Spor

Devşirmeye karşı değilim fakat…

Dünyanın her yerinde devşirme dediğimiz tipten atletler vardır. Bunların transfer edilme biçimleri değişim gösterir. Kiminde insani nedenler vardır, kiminde sportif. Fakat kimi de vardır ki, yalnızca “duygusal” nedenlerle gelir.
Bu girizgahı neden yaptım? Bir müddettir Türk spor teşkilatının birçok spor kolunda belli muvaffakiyetler elde etmiş atletleri transfer ettiği yahut etmek üzere olduğu haberleri geliyor.

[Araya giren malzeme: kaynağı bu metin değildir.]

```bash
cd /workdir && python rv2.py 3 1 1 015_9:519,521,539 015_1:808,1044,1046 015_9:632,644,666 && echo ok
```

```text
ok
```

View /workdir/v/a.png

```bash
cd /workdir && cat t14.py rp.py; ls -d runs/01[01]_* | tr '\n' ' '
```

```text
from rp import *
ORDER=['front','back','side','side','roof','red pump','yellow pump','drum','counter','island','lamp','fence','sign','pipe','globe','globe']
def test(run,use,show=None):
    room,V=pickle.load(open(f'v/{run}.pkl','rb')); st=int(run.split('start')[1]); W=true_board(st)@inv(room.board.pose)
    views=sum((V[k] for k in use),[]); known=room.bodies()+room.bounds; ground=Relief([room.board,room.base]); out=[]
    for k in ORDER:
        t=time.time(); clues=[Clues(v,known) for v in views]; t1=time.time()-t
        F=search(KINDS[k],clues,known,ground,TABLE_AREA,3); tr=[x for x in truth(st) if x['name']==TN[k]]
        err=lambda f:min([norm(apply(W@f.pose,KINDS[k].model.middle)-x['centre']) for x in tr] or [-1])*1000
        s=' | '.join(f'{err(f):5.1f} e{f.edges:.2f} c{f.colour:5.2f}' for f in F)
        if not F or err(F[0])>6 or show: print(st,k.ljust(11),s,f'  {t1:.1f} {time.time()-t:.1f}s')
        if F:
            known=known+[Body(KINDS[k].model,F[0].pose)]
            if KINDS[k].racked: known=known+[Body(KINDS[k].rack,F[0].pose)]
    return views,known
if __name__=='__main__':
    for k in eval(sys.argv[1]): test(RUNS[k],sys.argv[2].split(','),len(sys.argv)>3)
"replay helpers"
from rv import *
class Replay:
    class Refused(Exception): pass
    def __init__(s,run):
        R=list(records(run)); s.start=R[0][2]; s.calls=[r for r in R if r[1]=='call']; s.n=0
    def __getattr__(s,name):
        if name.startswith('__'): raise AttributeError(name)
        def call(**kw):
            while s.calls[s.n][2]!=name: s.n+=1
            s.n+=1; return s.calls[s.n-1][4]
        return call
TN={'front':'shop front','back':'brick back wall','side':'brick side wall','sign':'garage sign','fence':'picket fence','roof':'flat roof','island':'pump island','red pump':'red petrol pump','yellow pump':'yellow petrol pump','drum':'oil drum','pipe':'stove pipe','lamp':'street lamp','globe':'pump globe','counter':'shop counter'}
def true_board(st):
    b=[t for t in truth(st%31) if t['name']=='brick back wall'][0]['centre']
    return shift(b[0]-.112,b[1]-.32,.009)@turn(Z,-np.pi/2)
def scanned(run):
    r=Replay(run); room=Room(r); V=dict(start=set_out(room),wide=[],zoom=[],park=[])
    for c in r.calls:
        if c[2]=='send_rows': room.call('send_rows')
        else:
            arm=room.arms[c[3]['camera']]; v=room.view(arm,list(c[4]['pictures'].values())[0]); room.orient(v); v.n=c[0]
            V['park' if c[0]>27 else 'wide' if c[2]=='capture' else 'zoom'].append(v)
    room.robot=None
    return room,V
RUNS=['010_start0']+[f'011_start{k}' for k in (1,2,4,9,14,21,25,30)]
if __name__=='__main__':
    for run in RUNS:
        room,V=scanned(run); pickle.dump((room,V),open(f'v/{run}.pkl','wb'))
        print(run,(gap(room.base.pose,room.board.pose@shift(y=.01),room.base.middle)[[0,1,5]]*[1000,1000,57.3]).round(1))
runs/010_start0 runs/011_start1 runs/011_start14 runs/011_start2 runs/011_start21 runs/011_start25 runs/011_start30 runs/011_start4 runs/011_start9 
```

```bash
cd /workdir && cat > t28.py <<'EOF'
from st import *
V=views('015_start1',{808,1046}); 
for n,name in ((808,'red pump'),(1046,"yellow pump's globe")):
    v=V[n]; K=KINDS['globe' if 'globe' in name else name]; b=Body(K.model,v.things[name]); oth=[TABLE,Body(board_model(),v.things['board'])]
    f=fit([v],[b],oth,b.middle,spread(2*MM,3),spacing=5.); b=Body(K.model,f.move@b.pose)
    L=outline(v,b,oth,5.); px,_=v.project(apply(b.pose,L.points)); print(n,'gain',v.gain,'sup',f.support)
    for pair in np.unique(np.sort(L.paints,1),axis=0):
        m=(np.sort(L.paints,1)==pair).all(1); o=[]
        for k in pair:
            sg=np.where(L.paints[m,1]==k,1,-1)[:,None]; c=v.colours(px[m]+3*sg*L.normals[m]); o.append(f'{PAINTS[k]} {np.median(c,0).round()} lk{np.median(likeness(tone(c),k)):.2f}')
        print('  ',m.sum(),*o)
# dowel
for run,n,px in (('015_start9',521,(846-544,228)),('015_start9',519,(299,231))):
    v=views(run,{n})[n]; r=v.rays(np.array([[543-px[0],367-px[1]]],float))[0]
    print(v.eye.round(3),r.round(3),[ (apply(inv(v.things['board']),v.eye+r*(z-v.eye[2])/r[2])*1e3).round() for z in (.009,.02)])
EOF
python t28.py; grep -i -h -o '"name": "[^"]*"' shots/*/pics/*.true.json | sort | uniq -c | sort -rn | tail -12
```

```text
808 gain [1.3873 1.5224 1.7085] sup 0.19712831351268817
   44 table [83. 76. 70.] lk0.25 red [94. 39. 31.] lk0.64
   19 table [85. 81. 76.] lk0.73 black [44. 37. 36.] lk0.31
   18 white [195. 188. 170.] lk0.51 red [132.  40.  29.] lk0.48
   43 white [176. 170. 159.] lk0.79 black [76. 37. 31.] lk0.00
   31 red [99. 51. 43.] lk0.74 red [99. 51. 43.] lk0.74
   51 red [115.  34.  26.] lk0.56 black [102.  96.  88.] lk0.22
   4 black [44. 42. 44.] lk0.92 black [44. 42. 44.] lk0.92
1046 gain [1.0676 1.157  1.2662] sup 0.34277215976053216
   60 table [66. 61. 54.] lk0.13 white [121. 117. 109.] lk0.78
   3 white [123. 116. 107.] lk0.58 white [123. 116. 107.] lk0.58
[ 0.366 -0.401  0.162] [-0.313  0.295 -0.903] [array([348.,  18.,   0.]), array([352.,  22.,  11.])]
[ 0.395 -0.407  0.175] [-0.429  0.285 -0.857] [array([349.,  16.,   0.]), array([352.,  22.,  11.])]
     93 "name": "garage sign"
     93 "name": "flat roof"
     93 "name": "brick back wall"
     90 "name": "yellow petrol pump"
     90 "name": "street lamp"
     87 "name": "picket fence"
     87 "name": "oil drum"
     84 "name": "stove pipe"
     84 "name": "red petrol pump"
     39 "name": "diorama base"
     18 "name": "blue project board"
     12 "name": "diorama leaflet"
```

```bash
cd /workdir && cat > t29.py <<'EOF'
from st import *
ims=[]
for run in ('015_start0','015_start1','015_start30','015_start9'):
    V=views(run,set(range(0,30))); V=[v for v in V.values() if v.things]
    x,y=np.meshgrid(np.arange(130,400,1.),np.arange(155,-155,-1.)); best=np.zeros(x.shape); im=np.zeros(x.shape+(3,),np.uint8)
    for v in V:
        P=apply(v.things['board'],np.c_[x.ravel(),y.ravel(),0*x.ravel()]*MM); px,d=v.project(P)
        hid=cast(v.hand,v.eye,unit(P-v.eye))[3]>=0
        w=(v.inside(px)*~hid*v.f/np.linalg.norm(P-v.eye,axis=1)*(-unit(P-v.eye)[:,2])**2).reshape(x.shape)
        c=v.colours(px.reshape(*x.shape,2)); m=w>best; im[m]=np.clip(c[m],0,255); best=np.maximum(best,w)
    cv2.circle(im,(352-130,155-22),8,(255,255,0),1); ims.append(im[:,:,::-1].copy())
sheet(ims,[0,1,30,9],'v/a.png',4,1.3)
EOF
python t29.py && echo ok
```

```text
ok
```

Bilhassa atletizmde Olimpiyat Şampiyonu Jamaikalı diskçi Roje Stona ve yeniden birebir ülkeden Olimpiyat üçüncüsü gülleci isimleri net olarak söylem ediliyor. Bu devşirme siyasetinin atletizmle sonlu kalmayacağı da söyleniyor.
Kendinizin yetiştirmediği sporcuyu almanın mantıklı yanları olabilir. Bilhassa kimi acil durumlarda. 2012-2013 devrinde neredeyse seçkin atletlerimizin tamamına yakını doping cezası almıştı. O zamanki alımları anlamak mümkündü. Esasen o vakit gelen Yasmani Copello, Ramil Guliyev ve Yasemin Can üzere sportmenler, uygun tesirler yaptılar. Biz de o ortada Eda Tuğsuz, Ersu Şaşma, Necati Er, Berke Akçam, İsmail Nezir, Tuğba Danışmaz üzere memleketler arası karşılığı olan sportmenler yetiştirdik.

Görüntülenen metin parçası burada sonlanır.